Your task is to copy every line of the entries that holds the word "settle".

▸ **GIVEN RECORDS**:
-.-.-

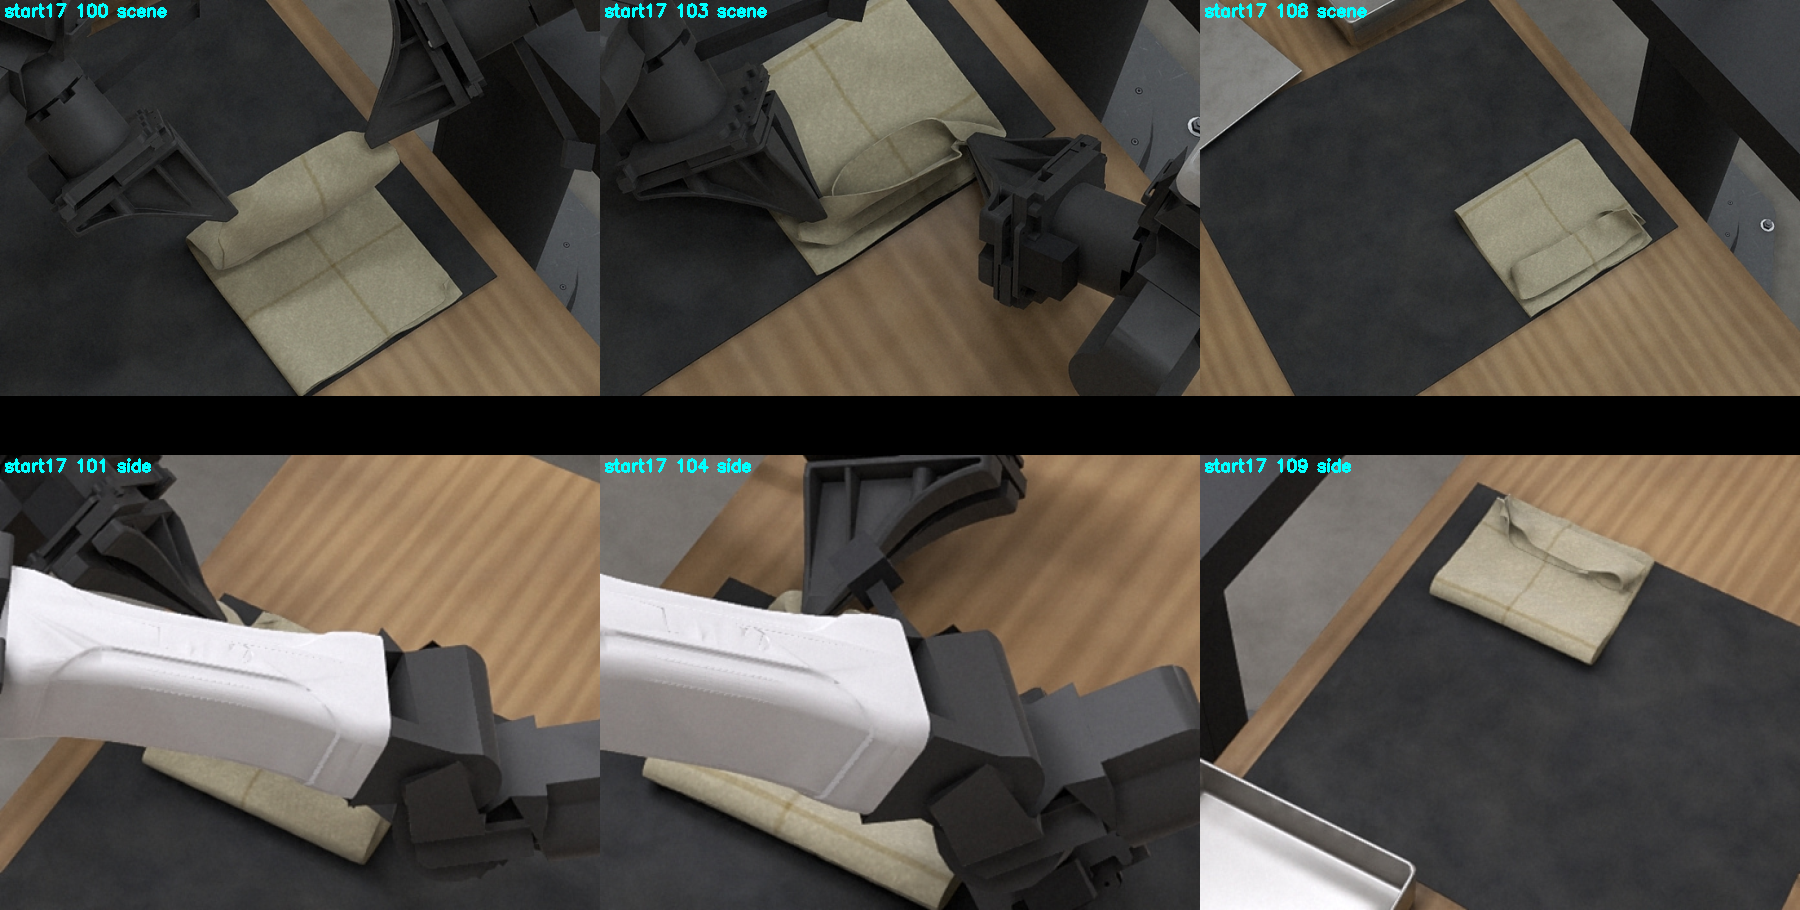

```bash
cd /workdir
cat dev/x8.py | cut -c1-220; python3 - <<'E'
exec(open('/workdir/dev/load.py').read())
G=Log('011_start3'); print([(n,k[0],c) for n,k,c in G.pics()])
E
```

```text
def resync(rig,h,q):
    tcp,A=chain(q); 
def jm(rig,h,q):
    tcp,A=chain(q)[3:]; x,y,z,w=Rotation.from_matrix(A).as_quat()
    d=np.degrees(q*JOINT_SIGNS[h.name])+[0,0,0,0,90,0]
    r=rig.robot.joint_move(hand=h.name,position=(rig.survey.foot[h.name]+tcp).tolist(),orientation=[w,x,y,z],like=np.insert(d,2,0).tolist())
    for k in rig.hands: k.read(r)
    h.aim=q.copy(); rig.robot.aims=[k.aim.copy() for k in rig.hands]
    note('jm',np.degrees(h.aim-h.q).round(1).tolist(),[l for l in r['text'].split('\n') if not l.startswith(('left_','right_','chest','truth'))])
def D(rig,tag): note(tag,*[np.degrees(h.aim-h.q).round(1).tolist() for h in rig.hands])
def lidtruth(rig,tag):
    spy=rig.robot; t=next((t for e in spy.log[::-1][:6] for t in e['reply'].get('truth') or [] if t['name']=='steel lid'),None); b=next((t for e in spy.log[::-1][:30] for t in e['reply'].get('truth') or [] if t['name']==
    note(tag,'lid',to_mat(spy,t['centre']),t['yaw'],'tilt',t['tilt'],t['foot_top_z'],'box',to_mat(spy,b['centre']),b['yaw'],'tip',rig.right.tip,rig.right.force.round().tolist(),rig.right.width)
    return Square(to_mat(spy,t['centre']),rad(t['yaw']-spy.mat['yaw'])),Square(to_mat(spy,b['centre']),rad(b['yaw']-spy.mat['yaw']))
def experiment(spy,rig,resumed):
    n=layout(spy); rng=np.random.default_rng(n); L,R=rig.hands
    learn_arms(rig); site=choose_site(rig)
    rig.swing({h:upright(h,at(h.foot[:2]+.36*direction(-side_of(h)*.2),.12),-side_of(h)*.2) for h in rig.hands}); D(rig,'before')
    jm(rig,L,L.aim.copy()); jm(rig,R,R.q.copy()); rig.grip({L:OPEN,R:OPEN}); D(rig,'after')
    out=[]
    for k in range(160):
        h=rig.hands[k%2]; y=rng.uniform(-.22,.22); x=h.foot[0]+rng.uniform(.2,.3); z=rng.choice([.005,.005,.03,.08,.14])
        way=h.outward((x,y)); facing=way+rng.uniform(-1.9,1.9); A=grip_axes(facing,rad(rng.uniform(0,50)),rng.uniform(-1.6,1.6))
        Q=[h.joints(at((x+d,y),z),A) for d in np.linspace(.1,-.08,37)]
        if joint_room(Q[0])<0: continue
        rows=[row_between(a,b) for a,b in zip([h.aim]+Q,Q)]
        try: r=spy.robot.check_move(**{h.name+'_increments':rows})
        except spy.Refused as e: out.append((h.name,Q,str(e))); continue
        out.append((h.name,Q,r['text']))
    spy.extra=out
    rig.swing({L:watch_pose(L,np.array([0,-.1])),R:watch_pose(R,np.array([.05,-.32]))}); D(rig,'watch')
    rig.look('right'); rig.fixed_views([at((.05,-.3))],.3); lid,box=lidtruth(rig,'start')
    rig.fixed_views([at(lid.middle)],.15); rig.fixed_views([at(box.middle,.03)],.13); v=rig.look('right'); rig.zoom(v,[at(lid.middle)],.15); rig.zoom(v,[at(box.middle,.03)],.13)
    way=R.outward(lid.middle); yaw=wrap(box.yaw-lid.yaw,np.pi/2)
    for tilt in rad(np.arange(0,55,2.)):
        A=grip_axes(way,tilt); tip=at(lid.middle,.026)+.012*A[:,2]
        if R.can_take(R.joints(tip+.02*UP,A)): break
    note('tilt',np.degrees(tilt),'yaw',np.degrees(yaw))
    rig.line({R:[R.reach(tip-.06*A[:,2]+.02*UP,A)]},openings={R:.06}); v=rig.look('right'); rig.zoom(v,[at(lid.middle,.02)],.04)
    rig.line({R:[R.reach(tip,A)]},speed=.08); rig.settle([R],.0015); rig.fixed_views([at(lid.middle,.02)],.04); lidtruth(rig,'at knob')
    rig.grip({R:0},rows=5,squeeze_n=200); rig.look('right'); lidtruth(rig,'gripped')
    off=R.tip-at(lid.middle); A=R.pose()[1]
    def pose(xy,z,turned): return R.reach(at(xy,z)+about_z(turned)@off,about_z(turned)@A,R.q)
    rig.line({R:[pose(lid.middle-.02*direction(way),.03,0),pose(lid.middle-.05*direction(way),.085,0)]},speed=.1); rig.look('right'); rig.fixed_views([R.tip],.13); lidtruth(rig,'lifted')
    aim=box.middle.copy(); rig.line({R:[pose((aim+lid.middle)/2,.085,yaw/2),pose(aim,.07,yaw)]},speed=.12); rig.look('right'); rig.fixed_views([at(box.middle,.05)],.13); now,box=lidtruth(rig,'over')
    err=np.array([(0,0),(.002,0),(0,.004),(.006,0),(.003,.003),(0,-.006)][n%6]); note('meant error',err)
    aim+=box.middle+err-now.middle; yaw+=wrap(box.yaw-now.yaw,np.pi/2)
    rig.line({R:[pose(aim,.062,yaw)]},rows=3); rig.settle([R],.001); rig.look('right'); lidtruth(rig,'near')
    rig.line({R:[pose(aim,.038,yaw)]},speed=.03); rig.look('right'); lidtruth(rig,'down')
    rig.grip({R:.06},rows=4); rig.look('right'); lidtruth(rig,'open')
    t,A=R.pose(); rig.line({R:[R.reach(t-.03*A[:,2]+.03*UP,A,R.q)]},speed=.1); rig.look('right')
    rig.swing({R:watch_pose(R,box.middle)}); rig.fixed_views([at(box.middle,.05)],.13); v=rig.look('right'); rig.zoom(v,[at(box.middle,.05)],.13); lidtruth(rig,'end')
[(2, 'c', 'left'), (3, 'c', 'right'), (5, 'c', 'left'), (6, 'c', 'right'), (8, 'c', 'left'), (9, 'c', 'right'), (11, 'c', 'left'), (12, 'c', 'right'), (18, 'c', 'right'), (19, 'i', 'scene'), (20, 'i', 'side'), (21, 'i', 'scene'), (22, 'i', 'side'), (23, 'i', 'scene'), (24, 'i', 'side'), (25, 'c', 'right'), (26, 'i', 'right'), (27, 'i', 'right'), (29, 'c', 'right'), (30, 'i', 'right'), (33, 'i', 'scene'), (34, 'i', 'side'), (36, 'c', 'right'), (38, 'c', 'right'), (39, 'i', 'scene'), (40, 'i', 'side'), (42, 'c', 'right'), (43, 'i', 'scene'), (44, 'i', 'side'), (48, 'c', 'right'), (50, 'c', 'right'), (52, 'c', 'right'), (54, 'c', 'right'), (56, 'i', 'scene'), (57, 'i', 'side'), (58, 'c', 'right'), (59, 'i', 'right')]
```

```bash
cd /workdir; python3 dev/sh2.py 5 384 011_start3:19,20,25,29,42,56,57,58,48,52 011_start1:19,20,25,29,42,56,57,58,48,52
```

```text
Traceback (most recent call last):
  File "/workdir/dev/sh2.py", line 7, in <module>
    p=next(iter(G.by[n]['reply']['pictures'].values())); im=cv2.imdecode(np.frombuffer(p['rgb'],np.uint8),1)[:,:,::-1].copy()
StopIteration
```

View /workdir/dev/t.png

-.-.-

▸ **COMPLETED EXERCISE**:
    rig.line({R:[R.reach(tip,A)]},speed=.08); rig.settle([R],.0015); rig.fixed_views([at(lid.middle,.02)],.04); lidtruth(rig,'at knob')
    rig.line({R:[pose(aim,.062,yaw)]},rows=3); rig.settle([R],.001); rig.look('right'); lidtruth(rig,'near')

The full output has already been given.